Unlike motorways in Turkey, state highways do not have a minimum design standard. Despite the majority of the system consisting of four-lane, dual highways, other routes can be two-lane highways. Some routes, especially within major cities, have been upgraded to controlled access highway standards; while other routes, such as the D.650, between Arifiye and Bozüyük, and the D.200, between Eskişehir and Ankara, consist of minimal at-grade intersections. Bridges and tunnels are common among the system, yet not as plentiful as on motorways.

===Numbering===

All state highways have a three-digit designation preceded by a D. The system is numbered based on direction and location. Route numbers range from 010 to 977, while 010 to 490 are east-west routes and 505 to 977 are north-south routes. Odd-numbered routes generally run north-south, while even-numbered routes generally run east-west.
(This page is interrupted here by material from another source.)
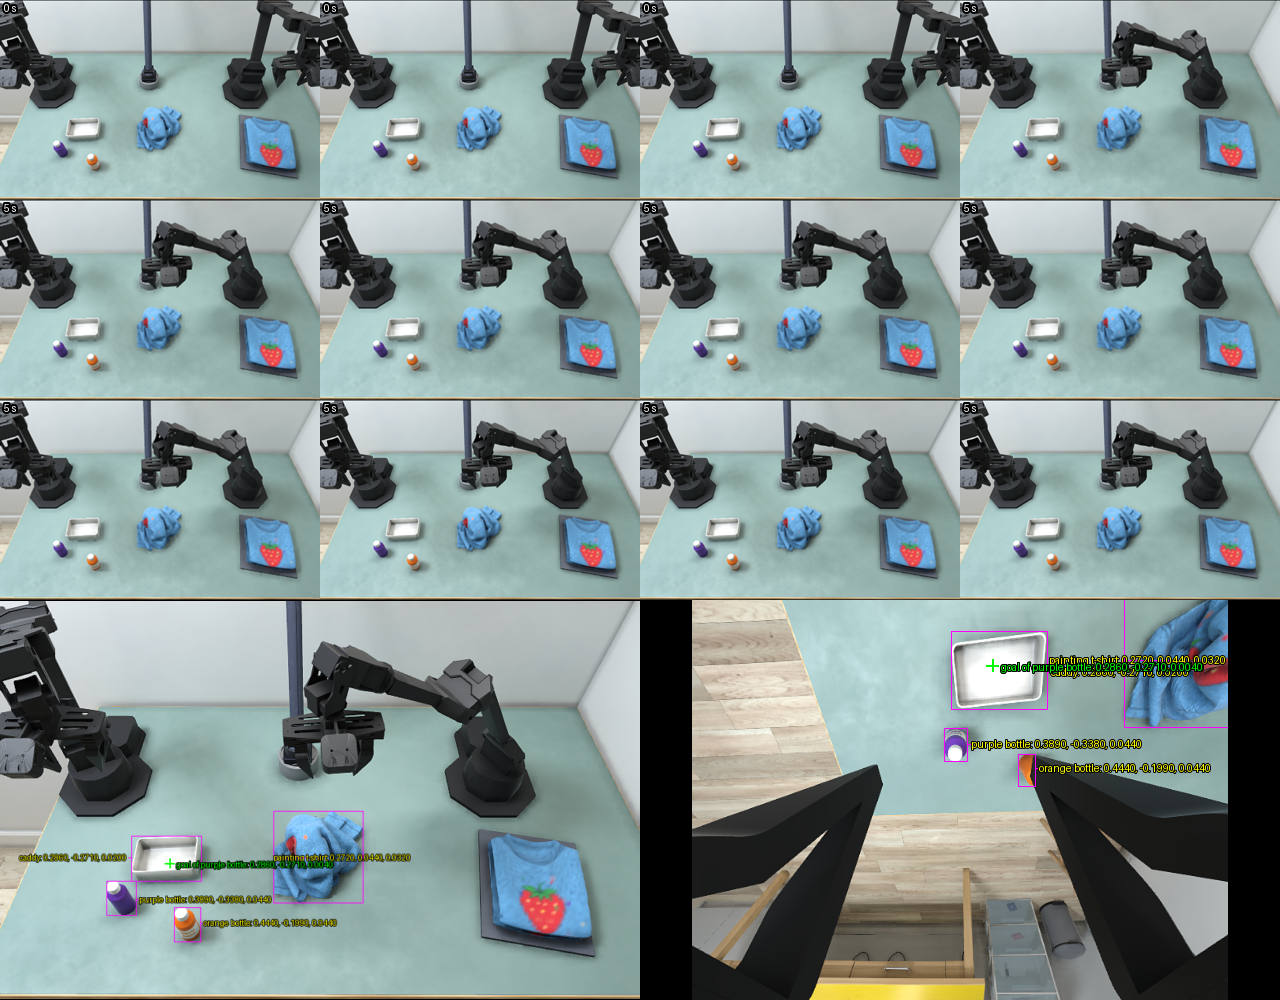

The only exception to this rule are four north-south routes, D.550, D.650, D.750, D.850 and D.950, that have even-number designations. The second criterion is based on the geographical location of the route. For north-south roads, routes in the west will have lower numbers, while routes in the east have higher numbers. For east-west roads, routes in the north will have lower numbers that get higher towards the south.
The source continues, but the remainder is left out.